26 Maggio 2025

Strumentalizzazione di Falcone e Borsellino fino al ridicolo. Il non senso di una memoria asservita a logiche che perpetuano lo stato delle cose

By Il Corriere del Popolo

Puntualmente ogni anno, due volte l’anno, il 23 maggio e il 19 luglio si ripropone la banale strumentalizzazione di Giovanni Falcone e di Paolo Borsellino. Non vi è limite alla miseria dei personaggi coinvolti, fino al ridicolo del non senso di una memoria asservita a logiche che perpetuano lo stato delle cose.

Anche quest’anno, polemiche, polemiche, polemiche. Da una parte il centrodestra del Presidente della Regione Siciliana, Renato Schifani, a fianco di Maria Falcone, sorella di Giovanni, in pompa magna con i ministri della Giustizia, Carlo Nordio, dell’Interno, Matteo Piantedosi, e della Cultura, Alessandro Giuli, a ricordare quello che si tende a volere negare in sede processuale e nella ricostruzione storica.
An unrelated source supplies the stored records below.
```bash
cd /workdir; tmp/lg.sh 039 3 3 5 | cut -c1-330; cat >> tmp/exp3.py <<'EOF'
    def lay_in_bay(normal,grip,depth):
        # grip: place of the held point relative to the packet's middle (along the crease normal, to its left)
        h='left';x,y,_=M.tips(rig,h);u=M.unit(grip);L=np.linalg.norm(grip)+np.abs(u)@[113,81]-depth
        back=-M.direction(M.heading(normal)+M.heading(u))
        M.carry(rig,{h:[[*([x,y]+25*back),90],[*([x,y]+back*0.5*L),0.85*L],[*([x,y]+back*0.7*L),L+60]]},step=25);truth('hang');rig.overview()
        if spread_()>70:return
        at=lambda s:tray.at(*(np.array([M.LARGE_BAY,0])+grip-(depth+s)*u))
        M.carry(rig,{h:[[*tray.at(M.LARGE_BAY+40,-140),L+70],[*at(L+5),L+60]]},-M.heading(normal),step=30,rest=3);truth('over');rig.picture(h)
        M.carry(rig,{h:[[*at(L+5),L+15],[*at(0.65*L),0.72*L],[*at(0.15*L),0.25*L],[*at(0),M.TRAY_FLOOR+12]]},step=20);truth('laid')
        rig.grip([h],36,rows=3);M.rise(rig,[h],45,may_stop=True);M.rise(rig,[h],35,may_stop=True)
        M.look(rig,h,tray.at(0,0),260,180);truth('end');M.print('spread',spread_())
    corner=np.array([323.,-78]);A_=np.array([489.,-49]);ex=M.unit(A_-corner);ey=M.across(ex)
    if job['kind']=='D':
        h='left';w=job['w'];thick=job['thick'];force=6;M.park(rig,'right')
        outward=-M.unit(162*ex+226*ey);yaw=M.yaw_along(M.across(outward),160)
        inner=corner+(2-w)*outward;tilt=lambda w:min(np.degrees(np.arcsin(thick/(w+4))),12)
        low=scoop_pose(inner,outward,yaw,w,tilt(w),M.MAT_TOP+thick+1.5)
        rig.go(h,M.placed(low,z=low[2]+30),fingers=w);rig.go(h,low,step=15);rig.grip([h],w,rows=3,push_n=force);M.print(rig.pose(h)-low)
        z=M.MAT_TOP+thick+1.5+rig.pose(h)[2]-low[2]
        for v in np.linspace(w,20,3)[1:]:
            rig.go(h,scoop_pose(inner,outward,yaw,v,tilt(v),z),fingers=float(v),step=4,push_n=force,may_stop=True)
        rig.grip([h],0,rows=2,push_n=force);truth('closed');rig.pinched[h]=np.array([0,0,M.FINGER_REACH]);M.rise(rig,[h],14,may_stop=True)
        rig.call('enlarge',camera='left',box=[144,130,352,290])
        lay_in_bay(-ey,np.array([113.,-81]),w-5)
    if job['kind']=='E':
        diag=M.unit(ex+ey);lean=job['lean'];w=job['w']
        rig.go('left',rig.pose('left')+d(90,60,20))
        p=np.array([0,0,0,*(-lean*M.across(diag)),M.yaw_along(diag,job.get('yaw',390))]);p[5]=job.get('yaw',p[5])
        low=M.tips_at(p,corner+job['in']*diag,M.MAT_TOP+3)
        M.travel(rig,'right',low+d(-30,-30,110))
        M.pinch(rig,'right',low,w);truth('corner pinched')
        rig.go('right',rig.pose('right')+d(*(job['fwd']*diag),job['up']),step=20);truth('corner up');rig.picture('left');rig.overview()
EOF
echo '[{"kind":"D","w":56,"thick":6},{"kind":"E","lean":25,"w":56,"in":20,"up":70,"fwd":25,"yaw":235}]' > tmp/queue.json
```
Dall’altra, il centrosinistra, schierato rigorosamente con le solite sigle universitarie del Partito Democratico a fianco di Salvatore Borsellino, fratello di Paolo.

Si sono invertite la partigianerie, con il centrodestra falconiano, anche se notoriamente Giovanni Falcone votava a sinistra, e il centrosinistra borselliniano, anche se notoriamente Paolo Borsellino votava a destra.

Nel gossip di quest’anno, puro pretesto per avere visibilità a buon mercato da una parte all’altra, la questione si concentra sull’anticipazione di qualche minuto del minuto di silenzio. Quindi, il casus belli è stato l’anticipo della fine della commemorazione per il 33esimo anniversario della strage di Capaci a Palermo. Come riportato da Il Fatto Quotidiano “Il suono del silenzio da parte del trombettista e la lettura dei nomi delle vittime sono avvenuti alcuni minuti prima delle 17.58, ora in cui il 23 maggio del 1992, è esploso il tritolo lungo la A19. Tra le proteste dei partecipanti al corteo che sono arrivati ai piedi dell’albero Falcone a commemorazione terminata: “Avevano paura dei giovani di Palermo”, hanno urlato contestando l’accaduto“.

Per la Fondazione Falcone, presieduta dall’ex magistrato ed ex presidente del Senato Pietro Grasso, “la memoria non è un cronometro ma impegno in ogni attimo della nostra vita”, mentre per i promotori del corteo del 23 maggio: “Quanto accaduto non può essere liquidato come una semplice ‘papera’, come invece ha banalizzato la Fondazione Falcone con un comunicato a dir poco deplorevole e offensivo, che auspichiamo venga rettificato”.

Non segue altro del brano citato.